Guilherme Torres Castro


There are numerous way for authentic users, both for Web applications and APIs. There are couple of standards, or you can write your own custom authorization / and or authentication. I would like to point out difference between authorization and authentication. First, application needs to authenticate user(or api client) that request is coming from. Once user has been authenticated, based on user's identity application needs to determine whatever authenticated user has permission to perform certain application (authorization). For the most of traditional web applications, there is no fine granularity in security model, so once the user is authenticated, it's in most cases also and authorized to perform certain action. However, this two concepts (authentication and authorization) should be as two different logical operations.

Further more, in classical web applications, after user has been authenticated and authorized (mostly by looking up username/password pair in database), authorization and identity info is written in session storage. Session storage does not have to be server side, as most of the answers above suggest, it could also be stored in cookie on client side, encrypted in most cases. For an example, PHP CodeIgniter framework does this by default. There is number of mechanism for protecting session on client side, and I don't see this way of storing session data any less secure than storing sessionId, which is then looked up in session storage on server-side. Also, storing session client-side is quite convenient in distributed environment, because it eliminates need for designing solution (or using already existing one) for central session management on server side.

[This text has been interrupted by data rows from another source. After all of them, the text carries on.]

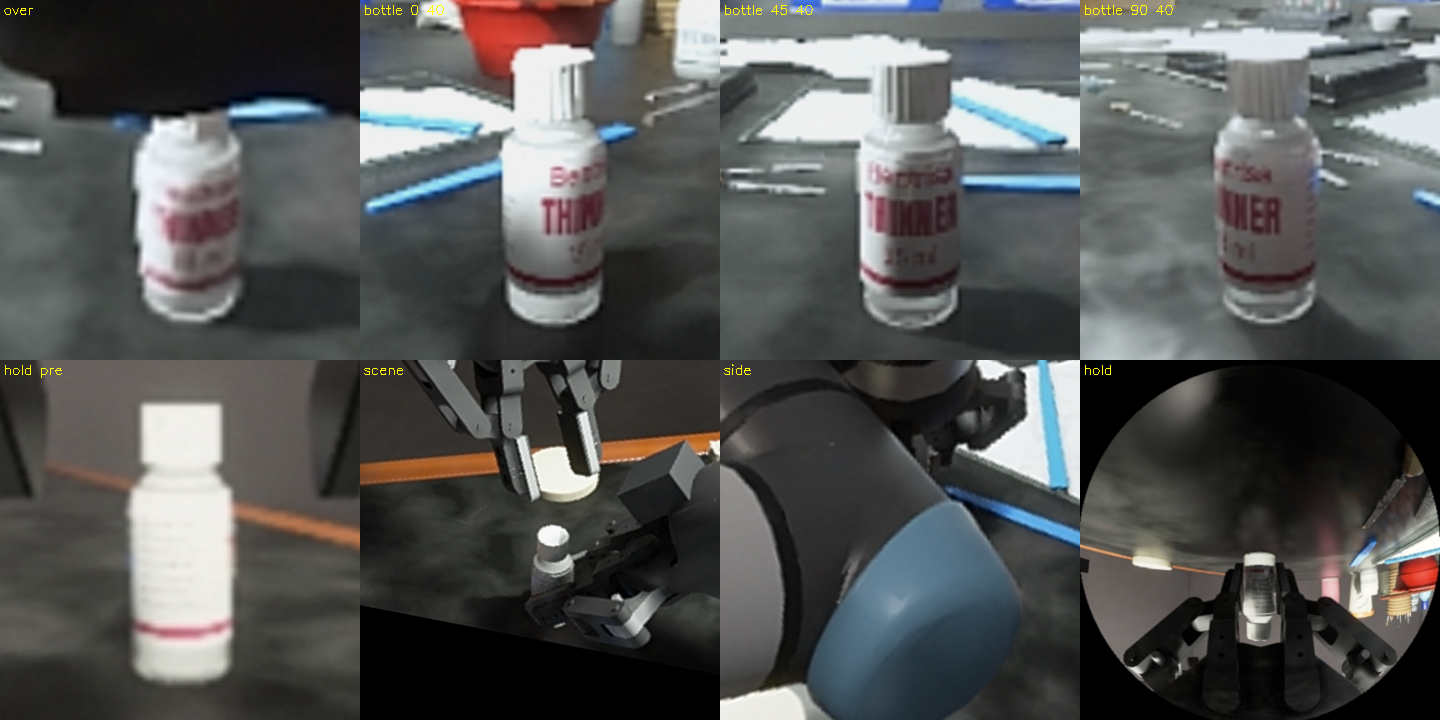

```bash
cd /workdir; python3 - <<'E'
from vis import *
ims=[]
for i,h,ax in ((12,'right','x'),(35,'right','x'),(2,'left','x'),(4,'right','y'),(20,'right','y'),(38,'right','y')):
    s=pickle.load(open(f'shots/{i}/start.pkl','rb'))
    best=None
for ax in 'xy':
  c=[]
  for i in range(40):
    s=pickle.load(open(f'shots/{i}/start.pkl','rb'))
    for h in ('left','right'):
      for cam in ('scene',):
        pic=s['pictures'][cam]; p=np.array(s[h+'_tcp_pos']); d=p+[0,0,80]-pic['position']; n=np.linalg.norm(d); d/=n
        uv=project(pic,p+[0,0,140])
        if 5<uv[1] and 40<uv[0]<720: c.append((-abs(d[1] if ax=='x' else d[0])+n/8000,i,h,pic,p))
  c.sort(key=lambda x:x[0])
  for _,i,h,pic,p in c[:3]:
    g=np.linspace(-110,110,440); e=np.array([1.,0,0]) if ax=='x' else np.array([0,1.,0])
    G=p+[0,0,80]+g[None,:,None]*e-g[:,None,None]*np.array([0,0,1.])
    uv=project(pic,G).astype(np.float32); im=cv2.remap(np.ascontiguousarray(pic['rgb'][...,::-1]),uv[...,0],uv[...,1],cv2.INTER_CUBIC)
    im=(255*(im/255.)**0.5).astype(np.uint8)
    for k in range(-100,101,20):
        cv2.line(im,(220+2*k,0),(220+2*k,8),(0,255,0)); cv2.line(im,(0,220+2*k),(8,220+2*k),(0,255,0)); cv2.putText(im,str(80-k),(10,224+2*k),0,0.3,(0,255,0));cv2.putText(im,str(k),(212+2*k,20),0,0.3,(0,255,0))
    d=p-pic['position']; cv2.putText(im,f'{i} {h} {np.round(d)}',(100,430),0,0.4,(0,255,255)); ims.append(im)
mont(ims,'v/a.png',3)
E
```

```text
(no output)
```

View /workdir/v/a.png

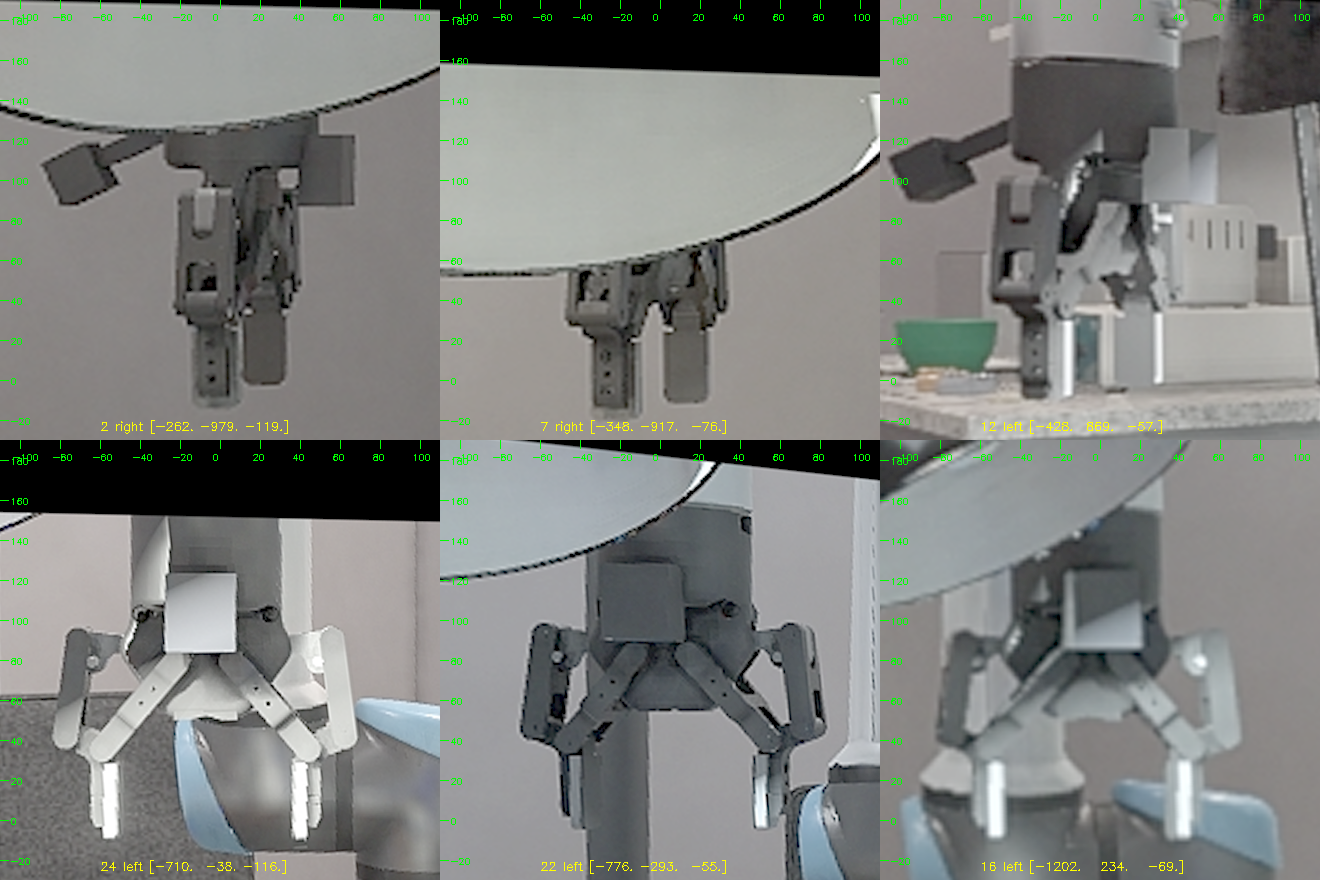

Further more, authenticating with simple user-password pair does not have to be in all case done trough custom code which looks up matching user-record in database. There is, for example basic authentication protocol , or digest authentication. On proprietary software like Windows platform, there are also ways of authenticating user trough, for an example,ActiveDirectory

Providing username/password pair is not only way to authenticate, if using HTTPS protocol, you can also consider authentication using digital certificates.

In specific use case, if designing web service, which uses SOAP as protocol, there is also WS-Security extension for SOAP protocol.

With all these said, I would say that answers to following question enter decision procedure for choice of authorization/authentication mechanism for WebApi:

1) What's the targeted audience, is it publicly available, or for registered(paying) members only?
2) Is it run or *NIX, or MS platform
3) What number of users is expected
4) How much sensitive data API deals with (stronger vs weaker authentication mechanisms)
5) Is there any SSO service that you could use

.. and many more.

Hope that this clears things bit, as there are many variables in equation.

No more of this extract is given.